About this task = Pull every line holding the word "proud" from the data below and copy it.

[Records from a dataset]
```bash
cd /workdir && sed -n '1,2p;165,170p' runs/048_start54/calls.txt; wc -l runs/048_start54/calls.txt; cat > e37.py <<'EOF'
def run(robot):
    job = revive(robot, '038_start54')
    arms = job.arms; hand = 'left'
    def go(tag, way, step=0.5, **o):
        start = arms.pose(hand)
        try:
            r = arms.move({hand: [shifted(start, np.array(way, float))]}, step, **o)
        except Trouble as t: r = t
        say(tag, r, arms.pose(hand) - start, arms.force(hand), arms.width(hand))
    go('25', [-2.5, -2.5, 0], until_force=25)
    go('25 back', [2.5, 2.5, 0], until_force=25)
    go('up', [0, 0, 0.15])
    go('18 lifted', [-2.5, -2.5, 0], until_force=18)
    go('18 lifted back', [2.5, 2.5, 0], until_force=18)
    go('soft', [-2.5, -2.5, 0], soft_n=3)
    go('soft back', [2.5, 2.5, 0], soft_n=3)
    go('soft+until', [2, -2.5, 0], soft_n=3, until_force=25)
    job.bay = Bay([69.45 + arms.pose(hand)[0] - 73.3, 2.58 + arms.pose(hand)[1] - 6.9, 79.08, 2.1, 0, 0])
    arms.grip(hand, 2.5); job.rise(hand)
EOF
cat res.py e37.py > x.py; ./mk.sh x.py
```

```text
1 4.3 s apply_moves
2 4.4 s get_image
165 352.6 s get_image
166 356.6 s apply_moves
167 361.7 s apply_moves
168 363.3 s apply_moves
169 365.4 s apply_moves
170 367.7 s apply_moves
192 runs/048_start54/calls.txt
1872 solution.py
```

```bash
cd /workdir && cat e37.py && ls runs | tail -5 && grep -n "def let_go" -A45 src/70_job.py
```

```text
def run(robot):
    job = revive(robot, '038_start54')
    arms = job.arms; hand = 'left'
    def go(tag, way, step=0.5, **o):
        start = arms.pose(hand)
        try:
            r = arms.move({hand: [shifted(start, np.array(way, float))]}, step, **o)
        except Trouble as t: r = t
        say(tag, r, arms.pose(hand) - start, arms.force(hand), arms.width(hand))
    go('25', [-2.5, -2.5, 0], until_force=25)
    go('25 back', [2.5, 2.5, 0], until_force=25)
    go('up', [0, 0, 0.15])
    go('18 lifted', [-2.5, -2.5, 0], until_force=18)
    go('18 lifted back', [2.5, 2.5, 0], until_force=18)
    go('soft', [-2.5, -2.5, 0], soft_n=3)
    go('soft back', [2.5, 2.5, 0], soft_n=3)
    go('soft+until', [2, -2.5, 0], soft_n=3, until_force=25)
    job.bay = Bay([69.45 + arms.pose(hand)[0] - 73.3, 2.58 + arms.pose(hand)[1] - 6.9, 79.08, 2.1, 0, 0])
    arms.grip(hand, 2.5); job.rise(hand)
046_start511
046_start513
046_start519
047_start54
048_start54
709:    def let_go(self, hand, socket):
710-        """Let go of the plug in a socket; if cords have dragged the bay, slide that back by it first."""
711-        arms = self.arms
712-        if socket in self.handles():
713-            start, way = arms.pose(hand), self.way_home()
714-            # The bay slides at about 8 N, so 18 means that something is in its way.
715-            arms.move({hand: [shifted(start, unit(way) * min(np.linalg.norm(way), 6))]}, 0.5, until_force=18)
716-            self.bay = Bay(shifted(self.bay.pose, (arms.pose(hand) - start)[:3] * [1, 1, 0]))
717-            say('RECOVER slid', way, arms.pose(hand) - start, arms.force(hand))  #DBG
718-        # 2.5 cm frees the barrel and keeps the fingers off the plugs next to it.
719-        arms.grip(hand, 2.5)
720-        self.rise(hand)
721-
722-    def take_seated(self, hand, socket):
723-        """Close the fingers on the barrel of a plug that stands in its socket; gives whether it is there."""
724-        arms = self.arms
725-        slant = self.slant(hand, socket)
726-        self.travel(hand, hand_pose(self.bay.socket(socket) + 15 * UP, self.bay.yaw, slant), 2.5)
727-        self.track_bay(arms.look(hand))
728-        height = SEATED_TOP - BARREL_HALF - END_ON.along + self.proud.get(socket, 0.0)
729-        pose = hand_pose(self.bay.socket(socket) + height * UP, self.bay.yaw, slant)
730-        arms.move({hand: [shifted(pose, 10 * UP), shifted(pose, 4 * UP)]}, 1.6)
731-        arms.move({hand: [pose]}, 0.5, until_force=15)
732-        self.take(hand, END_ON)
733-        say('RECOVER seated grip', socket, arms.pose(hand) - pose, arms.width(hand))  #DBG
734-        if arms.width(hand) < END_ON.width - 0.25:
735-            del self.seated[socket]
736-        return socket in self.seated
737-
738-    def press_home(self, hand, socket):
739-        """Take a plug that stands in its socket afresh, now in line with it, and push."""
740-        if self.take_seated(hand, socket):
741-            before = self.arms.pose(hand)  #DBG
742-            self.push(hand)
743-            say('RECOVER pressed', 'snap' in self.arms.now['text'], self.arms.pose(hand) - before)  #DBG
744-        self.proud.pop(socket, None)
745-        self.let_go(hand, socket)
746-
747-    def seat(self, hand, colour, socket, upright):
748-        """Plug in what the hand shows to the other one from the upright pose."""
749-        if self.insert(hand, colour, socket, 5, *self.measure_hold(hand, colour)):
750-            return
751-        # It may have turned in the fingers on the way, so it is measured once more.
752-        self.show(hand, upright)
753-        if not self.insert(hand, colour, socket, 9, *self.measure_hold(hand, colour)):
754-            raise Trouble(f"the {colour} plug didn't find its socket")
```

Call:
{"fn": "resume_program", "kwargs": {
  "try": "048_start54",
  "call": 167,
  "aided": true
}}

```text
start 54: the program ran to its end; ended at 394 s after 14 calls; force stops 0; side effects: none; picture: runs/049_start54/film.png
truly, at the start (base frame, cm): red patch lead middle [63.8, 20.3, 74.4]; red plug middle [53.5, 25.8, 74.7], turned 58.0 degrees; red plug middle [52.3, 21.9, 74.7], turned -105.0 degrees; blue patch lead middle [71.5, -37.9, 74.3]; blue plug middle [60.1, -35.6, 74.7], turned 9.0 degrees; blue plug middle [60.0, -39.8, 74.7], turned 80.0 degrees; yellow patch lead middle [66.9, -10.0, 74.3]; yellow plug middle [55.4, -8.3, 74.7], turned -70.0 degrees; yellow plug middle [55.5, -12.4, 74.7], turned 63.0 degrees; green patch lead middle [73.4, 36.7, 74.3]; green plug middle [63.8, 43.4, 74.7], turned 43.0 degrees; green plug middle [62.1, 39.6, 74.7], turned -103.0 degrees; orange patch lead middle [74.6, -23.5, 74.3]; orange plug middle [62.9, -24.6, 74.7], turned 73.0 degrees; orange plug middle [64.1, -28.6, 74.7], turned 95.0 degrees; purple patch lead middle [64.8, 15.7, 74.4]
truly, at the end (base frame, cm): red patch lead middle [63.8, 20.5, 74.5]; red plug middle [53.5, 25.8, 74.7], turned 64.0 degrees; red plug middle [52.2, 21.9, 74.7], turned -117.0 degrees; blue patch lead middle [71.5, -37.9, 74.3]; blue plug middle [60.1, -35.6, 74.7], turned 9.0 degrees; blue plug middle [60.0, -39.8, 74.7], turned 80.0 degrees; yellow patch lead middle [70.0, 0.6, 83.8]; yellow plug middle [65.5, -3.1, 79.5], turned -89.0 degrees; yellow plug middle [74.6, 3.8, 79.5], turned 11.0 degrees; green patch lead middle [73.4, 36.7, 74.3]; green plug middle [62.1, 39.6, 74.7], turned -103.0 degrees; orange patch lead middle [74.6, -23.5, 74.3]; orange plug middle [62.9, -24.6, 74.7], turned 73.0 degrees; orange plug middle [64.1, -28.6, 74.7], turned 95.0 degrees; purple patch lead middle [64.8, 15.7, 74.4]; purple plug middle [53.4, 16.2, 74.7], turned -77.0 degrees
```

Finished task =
728-        height = SEATED_TOP - BARREL_HALF - END_ON.along + self.proud.get(socket, 0.0)
744-        self.proud.pop(socket, None)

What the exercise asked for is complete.